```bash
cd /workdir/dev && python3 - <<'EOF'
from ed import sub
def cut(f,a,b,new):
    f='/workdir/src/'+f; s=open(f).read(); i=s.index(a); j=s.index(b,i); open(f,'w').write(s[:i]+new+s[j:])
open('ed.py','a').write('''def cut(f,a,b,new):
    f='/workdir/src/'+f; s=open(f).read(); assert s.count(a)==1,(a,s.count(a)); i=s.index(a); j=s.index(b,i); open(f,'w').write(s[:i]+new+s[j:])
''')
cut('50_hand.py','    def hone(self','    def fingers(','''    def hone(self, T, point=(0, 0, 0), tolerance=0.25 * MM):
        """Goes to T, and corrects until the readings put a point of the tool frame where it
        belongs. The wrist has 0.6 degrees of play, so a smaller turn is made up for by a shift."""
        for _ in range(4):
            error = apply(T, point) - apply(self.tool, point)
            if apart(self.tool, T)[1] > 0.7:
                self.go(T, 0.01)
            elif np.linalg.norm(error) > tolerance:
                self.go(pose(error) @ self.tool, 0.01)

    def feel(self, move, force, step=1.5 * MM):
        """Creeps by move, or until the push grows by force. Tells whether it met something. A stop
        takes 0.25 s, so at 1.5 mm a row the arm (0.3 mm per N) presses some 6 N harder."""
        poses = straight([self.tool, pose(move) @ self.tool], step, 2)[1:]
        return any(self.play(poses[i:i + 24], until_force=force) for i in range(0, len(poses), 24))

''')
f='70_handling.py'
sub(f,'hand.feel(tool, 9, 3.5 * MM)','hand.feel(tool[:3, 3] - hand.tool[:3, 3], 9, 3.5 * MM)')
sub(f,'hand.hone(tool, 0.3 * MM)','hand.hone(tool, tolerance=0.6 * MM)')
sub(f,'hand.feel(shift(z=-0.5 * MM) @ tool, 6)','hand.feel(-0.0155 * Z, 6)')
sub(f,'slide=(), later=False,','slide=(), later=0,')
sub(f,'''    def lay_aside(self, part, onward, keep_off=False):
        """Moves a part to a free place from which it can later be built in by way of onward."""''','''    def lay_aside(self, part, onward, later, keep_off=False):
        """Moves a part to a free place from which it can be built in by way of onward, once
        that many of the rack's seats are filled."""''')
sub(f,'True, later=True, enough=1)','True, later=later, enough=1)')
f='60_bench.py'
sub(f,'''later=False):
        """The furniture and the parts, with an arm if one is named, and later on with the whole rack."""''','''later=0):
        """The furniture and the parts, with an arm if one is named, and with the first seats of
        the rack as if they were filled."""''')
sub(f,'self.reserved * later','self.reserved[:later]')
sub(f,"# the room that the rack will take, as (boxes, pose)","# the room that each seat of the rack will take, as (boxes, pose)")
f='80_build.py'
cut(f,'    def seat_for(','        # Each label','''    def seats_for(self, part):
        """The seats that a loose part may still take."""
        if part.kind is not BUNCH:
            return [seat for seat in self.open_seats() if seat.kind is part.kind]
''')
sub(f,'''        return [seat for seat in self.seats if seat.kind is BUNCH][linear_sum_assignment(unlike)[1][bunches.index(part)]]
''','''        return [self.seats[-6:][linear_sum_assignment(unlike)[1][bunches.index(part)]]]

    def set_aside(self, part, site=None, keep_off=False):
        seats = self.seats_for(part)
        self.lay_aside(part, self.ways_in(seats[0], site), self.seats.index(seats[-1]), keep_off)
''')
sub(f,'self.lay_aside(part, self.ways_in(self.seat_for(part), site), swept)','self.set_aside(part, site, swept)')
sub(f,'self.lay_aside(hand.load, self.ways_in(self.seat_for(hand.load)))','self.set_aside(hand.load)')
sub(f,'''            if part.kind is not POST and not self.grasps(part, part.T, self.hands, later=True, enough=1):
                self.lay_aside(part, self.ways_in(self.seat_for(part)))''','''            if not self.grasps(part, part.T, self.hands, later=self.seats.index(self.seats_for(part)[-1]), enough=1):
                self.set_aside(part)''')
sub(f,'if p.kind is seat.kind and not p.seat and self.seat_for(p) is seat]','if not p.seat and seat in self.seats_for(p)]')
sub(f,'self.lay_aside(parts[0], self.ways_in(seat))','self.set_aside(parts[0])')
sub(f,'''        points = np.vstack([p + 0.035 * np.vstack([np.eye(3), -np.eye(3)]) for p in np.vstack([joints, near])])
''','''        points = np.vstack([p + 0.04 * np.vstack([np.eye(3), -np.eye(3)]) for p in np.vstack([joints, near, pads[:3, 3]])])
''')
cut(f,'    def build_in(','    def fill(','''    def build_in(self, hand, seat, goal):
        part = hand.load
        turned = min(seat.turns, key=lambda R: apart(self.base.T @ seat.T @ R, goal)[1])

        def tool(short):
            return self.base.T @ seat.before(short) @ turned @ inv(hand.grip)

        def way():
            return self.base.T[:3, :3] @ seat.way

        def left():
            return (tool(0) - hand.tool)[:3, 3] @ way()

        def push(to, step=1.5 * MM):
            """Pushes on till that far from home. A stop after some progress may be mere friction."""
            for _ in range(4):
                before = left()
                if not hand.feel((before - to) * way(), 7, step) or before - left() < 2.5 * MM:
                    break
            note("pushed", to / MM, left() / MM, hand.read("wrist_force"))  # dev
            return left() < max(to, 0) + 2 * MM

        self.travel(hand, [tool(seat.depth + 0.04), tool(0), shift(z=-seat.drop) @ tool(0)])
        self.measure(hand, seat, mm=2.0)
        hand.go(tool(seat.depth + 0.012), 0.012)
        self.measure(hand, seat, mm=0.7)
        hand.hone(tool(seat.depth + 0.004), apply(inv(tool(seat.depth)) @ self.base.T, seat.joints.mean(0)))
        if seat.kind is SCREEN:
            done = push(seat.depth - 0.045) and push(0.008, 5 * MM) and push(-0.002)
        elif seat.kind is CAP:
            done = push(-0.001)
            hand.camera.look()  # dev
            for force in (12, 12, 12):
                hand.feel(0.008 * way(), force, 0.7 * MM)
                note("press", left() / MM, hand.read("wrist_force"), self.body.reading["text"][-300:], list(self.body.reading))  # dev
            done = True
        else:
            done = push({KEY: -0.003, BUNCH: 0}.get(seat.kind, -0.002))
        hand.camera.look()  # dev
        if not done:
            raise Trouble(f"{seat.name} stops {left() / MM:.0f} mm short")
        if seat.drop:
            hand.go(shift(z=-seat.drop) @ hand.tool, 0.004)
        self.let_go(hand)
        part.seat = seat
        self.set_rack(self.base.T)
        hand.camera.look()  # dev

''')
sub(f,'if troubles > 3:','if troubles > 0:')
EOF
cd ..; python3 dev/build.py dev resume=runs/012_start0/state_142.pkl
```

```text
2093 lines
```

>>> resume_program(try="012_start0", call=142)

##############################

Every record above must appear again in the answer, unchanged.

```bash
cd /workdir/dev && python3 - <<'EOF'
from ed import sub
def cut(f,a,b,new):
    f='/workdir/src/'+f; s=open(f).read(); i=s.index(a); j=s.index(b,i); open(f,'w').write(s[:i]+new+s[j:])
open('ed.py','a').write('''def cut(f,a,b,new):
    f='/workdir/src/'+f; s=open(f).read(); assert s.count(a)==1,(a,s.count(a)); i=s.index(a); j=s.index(b,i); open(f,'w').write(s[:i]+new+s[j:])
''')
cut('50_hand.py','    def hone(self','    def fingers(','''    def hone(self, T, point=(0, 0, 0), tolerance=0.25 * MM):
        """Goes to T, and corrects until the readings put a point of the tool frame where it
        belongs. The wrist has 0.6 degrees of play, so a smaller turn is made up for by a shift."""
        for _ in range(4):
            error = apply(T, point) - apply(self.tool, point)
            if apart(self.tool, T)[1] > 0.7:
                self.go(T, 0.01)
            elif np.linalg.norm(error) > tolerance:
                self.go(pose(error) @ self.tool, 0.01)

    def feel(self, move, force, step=1.5 * MM):
        """Creeps by move, or until the push grows by force. Tells whether it met something. A stop
        takes 0.25 s, so at 1.5 mm a row the arm (0.3 mm per N) presses some 6 N harder."""
        poses = straight([self.tool, pose(move) @ self.tool], step, 2)[1:]
        return any(self.play(poses[i:i + 24], until_force=force) for i in range(0, len(poses), 24))

''')
f='70_handling.py'
sub(f,'hand.feel(tool, 9, 3.5 * MM)','hand.feel(tool[:3, 3] - hand.tool[:3, 3], 9, 3.5 * MM)')
sub(f,'hand.hone(tool, 0.3 * MM)','hand.hone(tool, tolerance=0.6 * MM)')
sub(f,'hand.feel(shift(z=-0.5 * MM) @ tool, 6)','hand.feel(-0.0155 * Z, 6)')
sub(f,'slide=(), later=False,','slide=(), later=0,')
sub(f,'''    def lay_aside(self, part, onward, keep_off=False):
        """Moves a part to a free place from which it can later be built in by way of onward."""''','''    def lay_aside(self, part, onward, later, keep_off=False):
        """Moves a part to a free place from which it can be built in by way of onward, once
        that many of the rack's seats are filled."""''')
sub(f,'True, later=True, enough=1)','True, later=later, enough=1)')
f='60_bench.py'
sub(f,'''later=False):
        """The furniture and the parts, with an arm if one is named, and later on with the whole rack."""''','''later=0):
        """The furniture and the parts, with an arm if one is named, and with the first seats of
        the rack as if they were filled."""''')
sub(f,'self.reserved * later','self.reserved[:later]')
sub(f,"# the room that the rack will take, as (boxes, pose)","# the room that each seat of the rack will take, as (boxes, pose)")
f='80_build.py'
cut(f,'    def seat_for(','        # Each label','''    def seats_for(self, part):
        """The seats that a loose part may still take."""
        if part.kind is not BUNCH:
            return [seat for seat in self.open_seats() if seat.kind is part.kind]
''')
sub(f,'''        return [seat for seat in self.seats if seat.kind is BUNCH][linear_sum_assignment(unlike)[1][bunches.index(part)]]
''','''        return [self.seats[-6:][linear_sum_assignment(unlike)[1][bunches.index(part)]]]

    def set_aside(self, part, site=None, keep_off=False):
        seats = self.seats_for(part)
        self.lay_aside(part, self.ways_in(seats[0], site), self.seats.index(seats[-1]), keep_off)
''')
sub(f,'self.lay_aside(part, self.ways_in(self.seat_for(part), site), swept)','self.set_aside(part, site, swept)')
sub(f,'self.lay_aside(hand.load, self.ways_in(self.seat_for(hand.load)))','self.set_aside(hand.load)')
sub(f,'''            if part.kind is not POST and not self.grasps(part, part.T, self.hands, later=True, enough=1):
                self.lay_aside(part, self.ways_in(self.seat_for(part)))''','''            if not self.grasps(part, part.T, self.hands, later=self.seats.index(self.seats_for(part)[-1]), enough=1):
                self.set_aside(part)''')
sub(f,'if p.kind is seat.kind and not p.seat and self.seat_for(p) is seat]','if not p.seat and seat in self.seats_for(p)]')
sub(f,'self.lay_aside(parts[0], self.ways_in(seat))','self.set_aside(parts[0])')
sub(f,'''        points = np.vstack([p + 0.035 * np.vstack([np.eye(3), -np.eye(3)]) for p in np.vstack([joints, near])])
''','''        points = np.vstack([p + 0.04 * np.vstack([np.eye(3), -np.eye(3)]) for p in np.vstack([joints, near, pads[:3, 3]])])
''')
cut(f,'    def build_in(','    def fill(','''    def build_in(self, hand, seat, goal):
        part = hand.load
        turned = min(seat.turns, key=lambda R: apart(self.base.T @ seat.T @ R, goal)[1])

        def tool(short):
            return self.base.T @ seat.before(short) @ turned @ inv(hand.grip)

        def way():
            return self.base.T[:3, :3] @ seat.way

        def left():
            return (tool(0) - hand.tool)[:3, 3] @ way()

        def push(to, step=1.5 * MM):
            """Pushes on till that far from home. A stop after some progress may be mere friction."""
            for _ in range(4):
                before = left()
                if not hand.feel((before - to) * way(), 7, step) or before - left() < 2.5 * MM:
                    break
            note("pushed", to / MM, left() / MM, hand.read("wrist_force"))  # dev
            return left() < max(to, 0) + 2 * MM

        self.travel(hand, [tool(seat.depth + 0.04), tool(0), shift(z=-seat.drop) @ tool(0)])
        self.measure(hand, seat, mm=2.0)
        hand.go(tool(seat.depth + 0.012), 0.012)
        self.measure(hand, seat, mm=0.7)
        hand.hone(tool(seat.depth + 0.004), apply(inv(tool(seat.depth)) @ self.base.T, seat.joints.mean(0)))
        if seat.kind is SCREEN:
            done = push(seat.depth - 0.045) and push(0.008, 5 * MM) and push(-0.002)
        elif seat.kind is CAP:
            done = push(-0.001)
            hand.camera.look()  # dev
            for force in (12, 12, 12):
                hand.feel(0.008 * way(), force, 0.7 * MM)
                note("press", left() / MM, hand.read("wrist_force"), self.body.reading["text"][-300:], list(self.body.reading))  # dev
            done = True
        else:
            done = push({KEY: -0.003, BUNCH: 0}.get(seat.kind, -0.002))
        hand.camera.look()  # dev
        if not done:
            raise Trouble(f"{seat.name} stops {left() / MM:.0f} mm short")
        if seat.drop:
            hand.go(shift(z=-seat.drop) @ hand.tool, 0.004)
        self.let_go(hand)
        part.seat = seat
        self.set_rack(self.base.T)
        hand.camera.look()  # dev

''')
sub(f,'if troubles > 3:','if troubles > 0:')
EOF
cd ..; python3 dev/build.py dev resume=runs/012_start0/state_142.pkl
```

```text
2093 lines
```

>>> resume_program(try="012_start0", call=142)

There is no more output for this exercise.